Sunday 15 December 2019

People say: 'I must visit Helen' - they never come

A diagnosis of early-onset Alzheimer's completely changed the life of Helen Rochford-Brennan. She spoke to Donal Lynch

Helen Rochford Brennan who suffers with Alzheimer, at the Alzheimer Society of Ireland launch, a new campaign to bring people with dementia out of the shadows. Picture: Fergal Phillips.
Helen Rochford Brennan who suffers with Alzheimer, at the Alzheimer Society of Ireland launch, a new campaign to bring people with dementia out of the shadows. Picture: Fergal Phillips.
Donal Lynch

Donal Lynch

It is a night that will forever stay with Helen Rochford-Brennan. It was two years ago and she was alone in Galway in the loneliest hour of her life. A specialist there had just diagnosed the then 62-year-old with early onset Alzheimer's and for the mother-of-one it was nothing short of a death knell.

"You just think to yourself: what about all my hopes and dreams for the future? What about my retirement and all the plans I'd made - to go travelling, to be with my family in old age, to do voluntary work. I wanted to work until I was 65. I knew that this would take all of that away."

In tears she walked back to the car. "I was just crying onto the steering wheel", she tells me. "And I thought: what now?"

Instead of making the 140km journey back home to Sligo, Helen decided to drive to the grotto at Knock.

"I'm not a very religious person, although I am spiritual," she says. "I just had to go somewhere. I had to calm myself down. I was in a panic. I just think now of that poor priest who met me. What he must have made of me. I was distraught, I was talking so quickly. He was a real comfort to me."

Eventually, she made her way home where she was met by her husband, Sean. "He was just so upset when I told him", she says now.

"My only son Martin was doing his [bar] exams in Blackhall. He was very upset too. I am one of nine so there was a big extended family to tell, but I waited a few weeks before telling them. Some of them were a little sceptical, they said 'oh, for God's sake, that's just age' but I explained to them it wasn't that. It was much worse than the usual slowdown of ageing."

Helen had always led an active life. She worked in disability services in Sligo and served on a number of state boards. Up to four years before the diagnosis she had begun to notice unusual lapses in memory and cognitive function. She could not get through her working plan for the day. She'd be in a meeting and words would fail her.
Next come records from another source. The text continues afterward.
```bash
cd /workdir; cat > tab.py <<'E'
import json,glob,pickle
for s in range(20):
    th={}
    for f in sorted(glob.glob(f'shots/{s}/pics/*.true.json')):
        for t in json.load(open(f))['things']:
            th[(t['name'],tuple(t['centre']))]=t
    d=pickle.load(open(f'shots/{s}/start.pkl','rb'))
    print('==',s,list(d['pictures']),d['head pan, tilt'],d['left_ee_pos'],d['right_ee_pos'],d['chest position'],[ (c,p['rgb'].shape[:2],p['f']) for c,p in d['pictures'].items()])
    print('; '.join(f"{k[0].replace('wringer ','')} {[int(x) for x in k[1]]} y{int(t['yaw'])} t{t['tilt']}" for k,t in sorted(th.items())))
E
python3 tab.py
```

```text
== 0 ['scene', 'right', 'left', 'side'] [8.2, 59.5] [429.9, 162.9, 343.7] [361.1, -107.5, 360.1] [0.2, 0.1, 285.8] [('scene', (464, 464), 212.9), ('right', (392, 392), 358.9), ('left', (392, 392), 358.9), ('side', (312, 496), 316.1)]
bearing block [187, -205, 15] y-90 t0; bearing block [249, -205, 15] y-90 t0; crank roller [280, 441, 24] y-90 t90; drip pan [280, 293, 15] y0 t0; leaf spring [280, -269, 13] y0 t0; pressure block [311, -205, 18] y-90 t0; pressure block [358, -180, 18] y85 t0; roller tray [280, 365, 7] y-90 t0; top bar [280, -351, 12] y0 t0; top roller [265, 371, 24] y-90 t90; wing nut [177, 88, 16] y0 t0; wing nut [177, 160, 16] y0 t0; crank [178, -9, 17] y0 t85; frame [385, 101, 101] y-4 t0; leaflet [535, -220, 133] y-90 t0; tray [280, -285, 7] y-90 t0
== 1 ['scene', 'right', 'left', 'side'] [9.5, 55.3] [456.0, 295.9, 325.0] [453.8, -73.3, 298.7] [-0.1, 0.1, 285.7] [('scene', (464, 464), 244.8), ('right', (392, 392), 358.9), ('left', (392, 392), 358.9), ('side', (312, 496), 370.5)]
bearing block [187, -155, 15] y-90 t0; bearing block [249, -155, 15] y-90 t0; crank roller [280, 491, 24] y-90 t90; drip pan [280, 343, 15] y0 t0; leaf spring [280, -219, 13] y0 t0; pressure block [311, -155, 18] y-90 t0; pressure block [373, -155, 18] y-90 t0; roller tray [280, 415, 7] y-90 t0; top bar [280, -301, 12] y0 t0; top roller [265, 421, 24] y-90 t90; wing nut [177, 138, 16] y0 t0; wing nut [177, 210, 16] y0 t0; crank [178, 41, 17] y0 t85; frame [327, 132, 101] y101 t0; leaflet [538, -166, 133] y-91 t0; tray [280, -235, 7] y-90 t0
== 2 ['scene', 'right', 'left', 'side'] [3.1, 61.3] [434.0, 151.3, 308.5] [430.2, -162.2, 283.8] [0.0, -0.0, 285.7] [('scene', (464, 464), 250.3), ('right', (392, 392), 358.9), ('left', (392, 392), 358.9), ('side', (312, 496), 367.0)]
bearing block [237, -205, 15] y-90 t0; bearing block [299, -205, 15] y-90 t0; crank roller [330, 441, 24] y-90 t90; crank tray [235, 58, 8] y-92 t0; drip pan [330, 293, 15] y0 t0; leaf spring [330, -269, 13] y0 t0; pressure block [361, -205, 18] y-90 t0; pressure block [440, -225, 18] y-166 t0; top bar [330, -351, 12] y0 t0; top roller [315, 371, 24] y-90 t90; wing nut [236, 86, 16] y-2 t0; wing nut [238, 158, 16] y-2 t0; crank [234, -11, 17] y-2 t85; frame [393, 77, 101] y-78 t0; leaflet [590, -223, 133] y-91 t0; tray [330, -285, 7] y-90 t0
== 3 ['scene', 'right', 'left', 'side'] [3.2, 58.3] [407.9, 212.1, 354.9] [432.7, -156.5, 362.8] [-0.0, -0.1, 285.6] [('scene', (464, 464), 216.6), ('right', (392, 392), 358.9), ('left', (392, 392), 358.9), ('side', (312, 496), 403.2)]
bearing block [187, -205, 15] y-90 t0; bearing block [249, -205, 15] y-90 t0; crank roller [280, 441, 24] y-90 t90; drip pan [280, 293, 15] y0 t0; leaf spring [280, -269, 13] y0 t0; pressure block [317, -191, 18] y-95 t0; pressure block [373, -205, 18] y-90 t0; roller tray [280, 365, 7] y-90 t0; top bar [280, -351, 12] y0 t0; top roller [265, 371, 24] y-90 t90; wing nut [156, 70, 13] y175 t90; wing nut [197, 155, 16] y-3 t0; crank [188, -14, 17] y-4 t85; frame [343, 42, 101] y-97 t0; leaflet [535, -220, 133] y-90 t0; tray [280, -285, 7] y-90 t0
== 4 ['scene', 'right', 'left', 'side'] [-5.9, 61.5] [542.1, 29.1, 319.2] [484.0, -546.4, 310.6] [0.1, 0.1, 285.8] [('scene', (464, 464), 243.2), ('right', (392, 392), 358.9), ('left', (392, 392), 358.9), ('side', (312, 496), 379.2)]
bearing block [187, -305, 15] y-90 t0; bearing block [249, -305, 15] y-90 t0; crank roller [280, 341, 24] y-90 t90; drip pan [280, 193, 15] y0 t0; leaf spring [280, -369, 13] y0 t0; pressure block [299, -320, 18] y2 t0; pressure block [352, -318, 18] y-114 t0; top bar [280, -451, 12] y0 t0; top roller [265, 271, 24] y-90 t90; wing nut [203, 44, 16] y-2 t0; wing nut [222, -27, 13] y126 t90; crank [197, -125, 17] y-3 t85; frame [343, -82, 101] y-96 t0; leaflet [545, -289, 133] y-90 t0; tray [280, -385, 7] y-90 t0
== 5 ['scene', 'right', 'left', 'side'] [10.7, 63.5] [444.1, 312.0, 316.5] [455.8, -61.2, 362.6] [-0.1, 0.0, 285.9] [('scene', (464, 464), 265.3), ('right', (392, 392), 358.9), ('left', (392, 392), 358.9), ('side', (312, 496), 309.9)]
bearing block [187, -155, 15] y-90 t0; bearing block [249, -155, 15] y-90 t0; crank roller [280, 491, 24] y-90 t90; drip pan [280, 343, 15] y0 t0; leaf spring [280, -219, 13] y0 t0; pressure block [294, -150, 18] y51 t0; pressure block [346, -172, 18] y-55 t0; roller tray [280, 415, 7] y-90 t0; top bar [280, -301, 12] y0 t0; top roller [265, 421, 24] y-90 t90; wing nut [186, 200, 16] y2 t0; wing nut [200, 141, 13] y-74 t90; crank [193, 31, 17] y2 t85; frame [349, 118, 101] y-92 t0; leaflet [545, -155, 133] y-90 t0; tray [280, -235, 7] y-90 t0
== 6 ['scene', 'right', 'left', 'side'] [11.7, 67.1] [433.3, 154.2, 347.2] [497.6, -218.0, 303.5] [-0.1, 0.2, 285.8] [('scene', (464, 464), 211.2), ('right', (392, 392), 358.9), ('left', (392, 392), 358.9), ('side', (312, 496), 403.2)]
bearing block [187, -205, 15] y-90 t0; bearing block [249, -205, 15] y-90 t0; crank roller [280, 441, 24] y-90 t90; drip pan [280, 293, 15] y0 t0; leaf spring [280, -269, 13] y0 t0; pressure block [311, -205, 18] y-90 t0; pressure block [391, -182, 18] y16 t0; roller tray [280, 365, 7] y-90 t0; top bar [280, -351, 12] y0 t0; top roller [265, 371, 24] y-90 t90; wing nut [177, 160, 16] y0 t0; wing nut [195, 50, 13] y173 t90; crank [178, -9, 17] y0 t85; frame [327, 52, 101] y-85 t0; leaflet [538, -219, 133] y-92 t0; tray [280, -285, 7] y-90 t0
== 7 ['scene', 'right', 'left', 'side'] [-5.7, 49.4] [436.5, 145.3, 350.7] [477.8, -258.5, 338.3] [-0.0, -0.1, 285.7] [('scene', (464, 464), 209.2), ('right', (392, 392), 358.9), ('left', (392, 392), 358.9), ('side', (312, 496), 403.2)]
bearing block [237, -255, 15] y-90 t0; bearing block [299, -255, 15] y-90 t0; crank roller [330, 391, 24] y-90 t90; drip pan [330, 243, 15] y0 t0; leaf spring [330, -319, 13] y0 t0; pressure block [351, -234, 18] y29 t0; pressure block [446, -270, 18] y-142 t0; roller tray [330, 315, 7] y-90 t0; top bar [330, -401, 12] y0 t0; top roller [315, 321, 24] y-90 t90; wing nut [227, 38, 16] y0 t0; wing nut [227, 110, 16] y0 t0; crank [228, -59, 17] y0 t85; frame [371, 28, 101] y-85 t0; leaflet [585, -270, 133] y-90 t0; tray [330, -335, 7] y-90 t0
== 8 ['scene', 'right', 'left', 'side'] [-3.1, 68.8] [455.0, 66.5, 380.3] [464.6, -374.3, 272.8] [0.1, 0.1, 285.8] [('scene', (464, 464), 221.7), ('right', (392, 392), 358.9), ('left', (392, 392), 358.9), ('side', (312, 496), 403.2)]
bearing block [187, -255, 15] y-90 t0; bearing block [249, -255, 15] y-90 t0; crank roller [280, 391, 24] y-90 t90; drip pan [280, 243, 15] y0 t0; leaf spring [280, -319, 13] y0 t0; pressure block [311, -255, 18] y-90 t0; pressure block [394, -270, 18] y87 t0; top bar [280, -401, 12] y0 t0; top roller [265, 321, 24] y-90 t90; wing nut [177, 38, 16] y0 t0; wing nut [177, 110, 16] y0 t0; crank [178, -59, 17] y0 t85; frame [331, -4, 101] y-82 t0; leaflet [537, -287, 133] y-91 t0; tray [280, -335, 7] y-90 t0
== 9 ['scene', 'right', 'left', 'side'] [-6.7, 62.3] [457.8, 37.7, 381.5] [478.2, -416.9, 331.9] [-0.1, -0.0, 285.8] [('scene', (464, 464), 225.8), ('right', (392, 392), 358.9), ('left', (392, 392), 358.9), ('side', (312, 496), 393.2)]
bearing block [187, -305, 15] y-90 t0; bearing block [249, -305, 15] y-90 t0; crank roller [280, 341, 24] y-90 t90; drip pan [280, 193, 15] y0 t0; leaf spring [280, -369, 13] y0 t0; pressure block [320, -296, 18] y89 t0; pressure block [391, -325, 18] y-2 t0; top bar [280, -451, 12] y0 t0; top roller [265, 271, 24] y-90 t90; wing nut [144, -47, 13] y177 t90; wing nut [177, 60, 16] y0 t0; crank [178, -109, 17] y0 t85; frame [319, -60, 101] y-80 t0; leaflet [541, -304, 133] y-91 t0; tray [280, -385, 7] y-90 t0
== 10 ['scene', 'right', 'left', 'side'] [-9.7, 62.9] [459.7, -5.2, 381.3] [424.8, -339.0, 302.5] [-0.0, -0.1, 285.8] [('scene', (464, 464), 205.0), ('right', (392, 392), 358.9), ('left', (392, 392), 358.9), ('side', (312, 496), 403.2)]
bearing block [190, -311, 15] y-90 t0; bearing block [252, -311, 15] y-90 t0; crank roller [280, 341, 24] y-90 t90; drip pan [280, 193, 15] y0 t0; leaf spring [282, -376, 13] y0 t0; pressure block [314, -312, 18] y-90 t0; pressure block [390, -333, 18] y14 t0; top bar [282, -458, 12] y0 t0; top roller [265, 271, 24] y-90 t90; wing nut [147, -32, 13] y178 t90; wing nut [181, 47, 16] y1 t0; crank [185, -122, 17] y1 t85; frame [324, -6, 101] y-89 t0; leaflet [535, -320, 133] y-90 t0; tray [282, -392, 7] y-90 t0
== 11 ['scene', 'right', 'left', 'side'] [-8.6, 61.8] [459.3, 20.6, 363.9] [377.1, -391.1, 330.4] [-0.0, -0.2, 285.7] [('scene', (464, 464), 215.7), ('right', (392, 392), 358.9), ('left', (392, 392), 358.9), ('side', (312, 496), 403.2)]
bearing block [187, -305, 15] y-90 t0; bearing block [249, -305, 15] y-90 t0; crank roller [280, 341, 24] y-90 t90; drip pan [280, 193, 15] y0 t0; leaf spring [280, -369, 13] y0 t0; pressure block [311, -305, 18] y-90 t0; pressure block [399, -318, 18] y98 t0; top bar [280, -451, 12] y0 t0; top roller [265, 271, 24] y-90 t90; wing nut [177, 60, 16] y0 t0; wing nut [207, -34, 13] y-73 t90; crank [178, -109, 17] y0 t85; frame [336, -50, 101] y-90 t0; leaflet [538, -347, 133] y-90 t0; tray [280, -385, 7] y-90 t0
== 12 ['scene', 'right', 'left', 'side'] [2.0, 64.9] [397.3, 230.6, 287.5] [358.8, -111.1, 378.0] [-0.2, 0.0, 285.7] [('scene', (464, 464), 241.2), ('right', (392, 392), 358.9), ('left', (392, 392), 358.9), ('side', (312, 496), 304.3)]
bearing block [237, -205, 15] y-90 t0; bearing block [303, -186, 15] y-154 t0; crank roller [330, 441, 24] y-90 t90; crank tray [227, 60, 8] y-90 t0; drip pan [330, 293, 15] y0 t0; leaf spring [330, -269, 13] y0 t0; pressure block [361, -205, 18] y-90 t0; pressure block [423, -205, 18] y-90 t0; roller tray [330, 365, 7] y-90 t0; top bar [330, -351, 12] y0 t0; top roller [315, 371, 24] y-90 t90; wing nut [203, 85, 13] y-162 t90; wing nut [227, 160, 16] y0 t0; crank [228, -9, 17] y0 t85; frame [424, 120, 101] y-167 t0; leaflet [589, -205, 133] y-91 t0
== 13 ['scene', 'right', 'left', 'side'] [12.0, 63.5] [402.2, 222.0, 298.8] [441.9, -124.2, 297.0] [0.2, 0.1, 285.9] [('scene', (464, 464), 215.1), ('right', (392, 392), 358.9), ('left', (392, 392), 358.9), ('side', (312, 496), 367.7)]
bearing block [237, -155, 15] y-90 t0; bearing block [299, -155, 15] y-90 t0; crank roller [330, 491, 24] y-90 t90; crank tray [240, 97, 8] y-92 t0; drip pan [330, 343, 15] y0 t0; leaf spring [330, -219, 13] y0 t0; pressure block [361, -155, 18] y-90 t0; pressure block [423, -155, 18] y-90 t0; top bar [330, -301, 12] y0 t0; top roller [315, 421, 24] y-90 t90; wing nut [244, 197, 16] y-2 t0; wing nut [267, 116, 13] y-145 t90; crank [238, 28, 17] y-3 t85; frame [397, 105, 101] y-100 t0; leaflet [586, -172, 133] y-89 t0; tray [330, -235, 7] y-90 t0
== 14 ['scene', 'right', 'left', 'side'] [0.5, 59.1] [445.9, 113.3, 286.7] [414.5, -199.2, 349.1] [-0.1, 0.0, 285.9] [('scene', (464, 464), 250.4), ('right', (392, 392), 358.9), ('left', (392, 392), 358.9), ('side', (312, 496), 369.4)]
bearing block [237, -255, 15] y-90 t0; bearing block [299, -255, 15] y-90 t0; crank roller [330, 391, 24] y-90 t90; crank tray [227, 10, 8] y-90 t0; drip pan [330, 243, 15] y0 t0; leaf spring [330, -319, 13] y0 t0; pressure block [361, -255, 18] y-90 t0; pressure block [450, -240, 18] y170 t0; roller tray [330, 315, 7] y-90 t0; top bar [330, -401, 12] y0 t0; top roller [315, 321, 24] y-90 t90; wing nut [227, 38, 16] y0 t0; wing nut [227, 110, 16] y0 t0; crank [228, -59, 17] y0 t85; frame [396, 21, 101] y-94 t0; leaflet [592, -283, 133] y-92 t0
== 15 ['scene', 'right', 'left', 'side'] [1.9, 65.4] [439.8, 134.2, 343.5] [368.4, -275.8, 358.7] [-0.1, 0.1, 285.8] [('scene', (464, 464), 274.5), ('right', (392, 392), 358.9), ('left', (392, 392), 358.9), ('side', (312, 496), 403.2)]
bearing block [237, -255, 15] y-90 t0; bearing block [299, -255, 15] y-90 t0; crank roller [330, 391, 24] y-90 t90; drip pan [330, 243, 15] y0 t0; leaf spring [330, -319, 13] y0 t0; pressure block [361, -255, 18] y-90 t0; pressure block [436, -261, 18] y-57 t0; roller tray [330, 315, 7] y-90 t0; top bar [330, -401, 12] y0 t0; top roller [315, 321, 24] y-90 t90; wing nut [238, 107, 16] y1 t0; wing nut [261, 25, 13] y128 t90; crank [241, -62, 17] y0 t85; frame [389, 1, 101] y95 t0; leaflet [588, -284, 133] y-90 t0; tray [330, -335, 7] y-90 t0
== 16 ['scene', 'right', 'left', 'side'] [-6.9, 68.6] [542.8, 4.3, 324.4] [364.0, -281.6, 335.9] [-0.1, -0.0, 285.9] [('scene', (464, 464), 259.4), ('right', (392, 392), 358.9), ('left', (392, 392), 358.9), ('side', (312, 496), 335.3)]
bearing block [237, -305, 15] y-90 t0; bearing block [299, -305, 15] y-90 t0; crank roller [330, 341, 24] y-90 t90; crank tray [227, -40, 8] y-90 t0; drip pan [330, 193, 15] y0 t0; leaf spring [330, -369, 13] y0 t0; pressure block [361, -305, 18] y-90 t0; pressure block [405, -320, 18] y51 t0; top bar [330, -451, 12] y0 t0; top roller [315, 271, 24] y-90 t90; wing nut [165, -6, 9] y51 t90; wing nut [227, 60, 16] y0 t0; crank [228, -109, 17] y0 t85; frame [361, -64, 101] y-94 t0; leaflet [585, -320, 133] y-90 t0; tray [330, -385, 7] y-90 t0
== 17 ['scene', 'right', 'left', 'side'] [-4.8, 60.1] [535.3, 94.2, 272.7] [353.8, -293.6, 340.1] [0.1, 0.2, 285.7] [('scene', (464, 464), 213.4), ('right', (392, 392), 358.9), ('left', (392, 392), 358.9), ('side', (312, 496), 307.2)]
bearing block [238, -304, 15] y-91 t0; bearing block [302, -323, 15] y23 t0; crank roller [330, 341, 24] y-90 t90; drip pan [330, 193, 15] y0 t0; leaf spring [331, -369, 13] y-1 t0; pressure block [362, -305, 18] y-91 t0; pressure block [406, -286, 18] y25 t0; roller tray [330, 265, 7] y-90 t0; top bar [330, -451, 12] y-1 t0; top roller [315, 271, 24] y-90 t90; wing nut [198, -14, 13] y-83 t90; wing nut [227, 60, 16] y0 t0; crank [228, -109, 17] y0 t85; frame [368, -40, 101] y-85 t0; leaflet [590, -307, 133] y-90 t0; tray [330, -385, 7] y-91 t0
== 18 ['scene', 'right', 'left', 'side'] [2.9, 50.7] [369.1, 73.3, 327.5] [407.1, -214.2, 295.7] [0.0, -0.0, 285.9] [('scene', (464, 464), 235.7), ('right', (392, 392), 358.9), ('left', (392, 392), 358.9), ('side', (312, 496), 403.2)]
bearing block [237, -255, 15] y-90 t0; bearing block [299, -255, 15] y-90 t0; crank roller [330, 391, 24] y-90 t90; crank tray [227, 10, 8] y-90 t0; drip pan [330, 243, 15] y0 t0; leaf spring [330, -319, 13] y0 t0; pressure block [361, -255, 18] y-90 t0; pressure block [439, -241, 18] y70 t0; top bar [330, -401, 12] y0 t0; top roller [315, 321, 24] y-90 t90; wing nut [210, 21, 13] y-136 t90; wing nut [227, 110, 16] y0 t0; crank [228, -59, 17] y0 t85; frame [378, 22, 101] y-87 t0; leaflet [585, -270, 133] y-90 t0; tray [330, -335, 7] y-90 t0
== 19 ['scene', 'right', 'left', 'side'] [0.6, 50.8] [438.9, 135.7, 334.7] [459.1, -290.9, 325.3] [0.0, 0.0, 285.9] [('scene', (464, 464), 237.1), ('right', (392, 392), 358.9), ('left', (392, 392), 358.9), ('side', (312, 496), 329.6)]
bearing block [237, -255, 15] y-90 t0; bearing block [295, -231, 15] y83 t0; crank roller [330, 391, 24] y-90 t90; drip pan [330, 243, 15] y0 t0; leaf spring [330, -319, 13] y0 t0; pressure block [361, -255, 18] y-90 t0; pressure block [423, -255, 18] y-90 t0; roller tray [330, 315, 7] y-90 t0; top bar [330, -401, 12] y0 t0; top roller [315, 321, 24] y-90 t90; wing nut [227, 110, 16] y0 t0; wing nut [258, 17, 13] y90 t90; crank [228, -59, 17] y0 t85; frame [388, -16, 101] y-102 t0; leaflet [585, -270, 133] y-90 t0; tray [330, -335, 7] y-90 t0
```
"The worst of all was something I had newly learned or something I had read that I was expected to remember. The words wouldn't come out", she says. "My staff knew something was wrong."

Because Alzheimer's is officially considered a disease of old age in Ireland, both diagnosis and access to palliative care are often difficult for those with early onset of the illness. Helen went to two doctors and got two different opinions. One said she had Alzheimer's, the other disagreed. "I went with the guy who had the more positive picture, naturally enough", she says. "In hindsight that was a mistake." For the next few years she "coasted along" and tried to do the best at her job. The finality of diagnosis changed all that.

"I fell apart, to be quite honest," she says. "I had a year after the diagnosis that felt like 10 years. I cried, I looked out the window every day, I did absolutely nothing. I sat in front of a keyboard and tried to write letters but the words wouldn't come. I didn't want to see anybody. My GP said keep walking, keep active as long as you can. I did the worst thing of all - I went on the internet. I read that if you are diagnosed you really only have seven years to live. I knew my son would have read that too and that broke my heart."

A doctor in Galway had told her she should get involved with local support groups and one night she drove to a meeting in Mayo. "I walked in and I nearly died. They were all very advanced. It was very frightening for me."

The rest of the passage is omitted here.